I know most of the names on both of our girls’ family trees, at least back to
their great grandparents, but I don’t know much beyond their basic data.
Some family members I know only their nickname, or part of their name.
I search to complete the puzzle to who these people are, and how they fit
into our family.

Usually, my search comes to a screeching halt, either by the limits
of Google to read my mind in the middle of the night, or due to my
realization of the fruitlessness of these searches. I suppose that’s why
my genealogical scavenger hunts are reserved to the sleepless nights, to
the times when my brain doesn’t know any better, than to search for the
answers to questions I do not yet know.

I wonder, what is the question I am searching for. Is it; who are these
people who run through my daughters’ DNA, what part do they play in our
family’s life, or where does my oldest get her love (ok, lust) for Cantaloupe?

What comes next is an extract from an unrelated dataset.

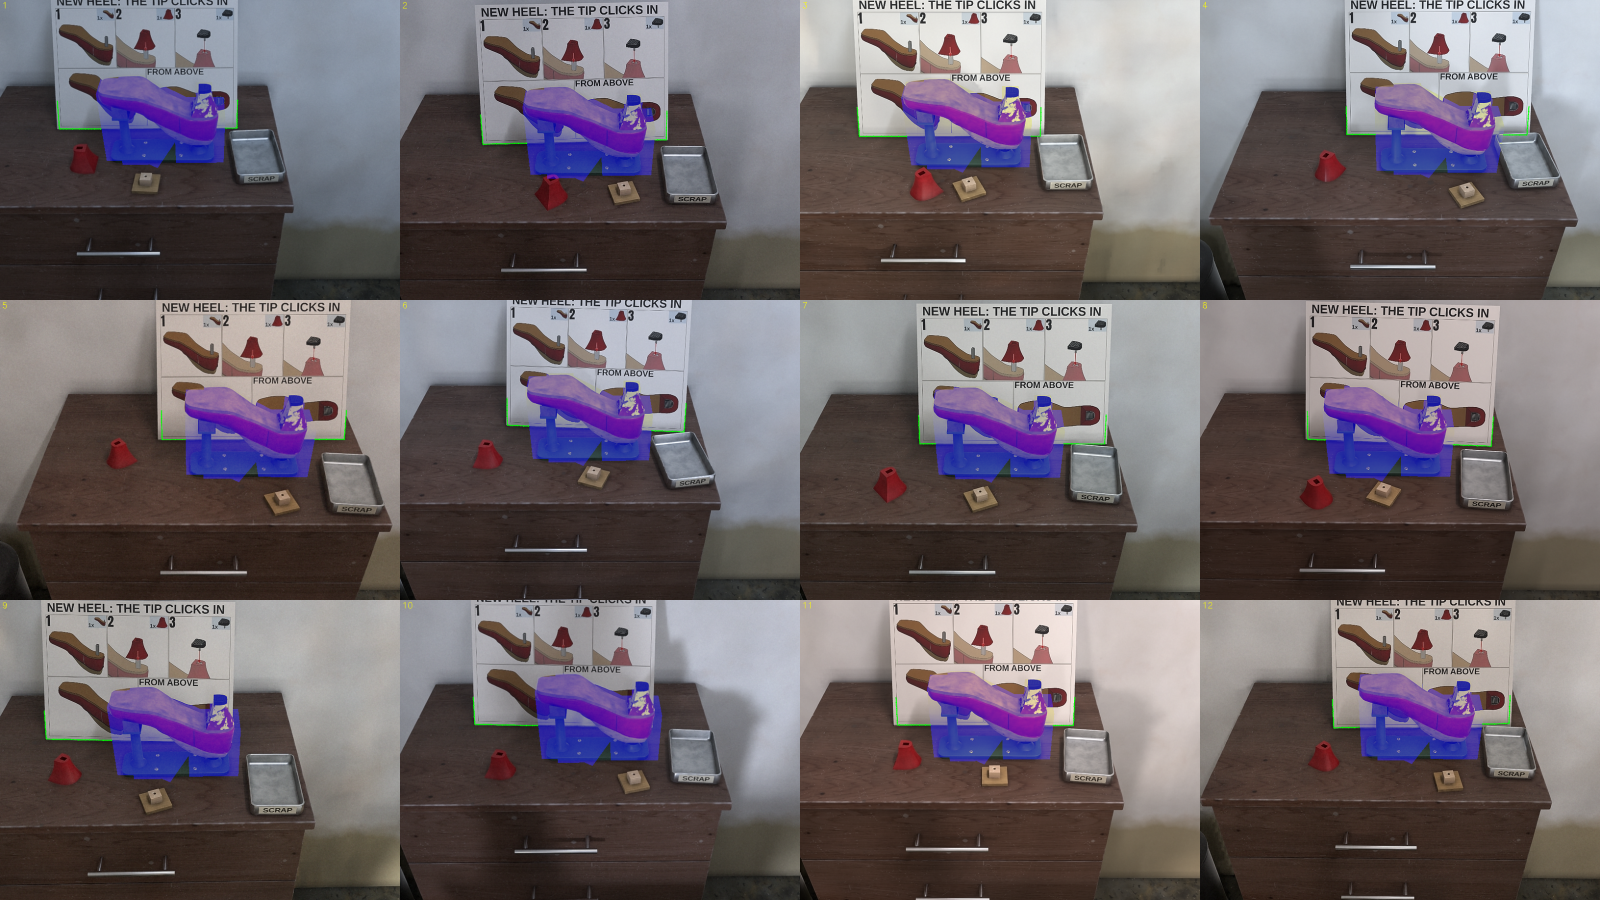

These are the questions that may seem important, but they are also
questions that I can easily find answers to, by asking my daughters’ birth
moms and families. I think the question I am searching to answer to is why.
I want to know the why of their adoption stories. Why is the question I will
not be able to answer for my girls. Why is the question that I think haunts
me, late at night on my insomnia induced internet searches. How can I one
day shepherd my girls on their own journey, to answer the question, Why? I
have no idea, and neither does Google.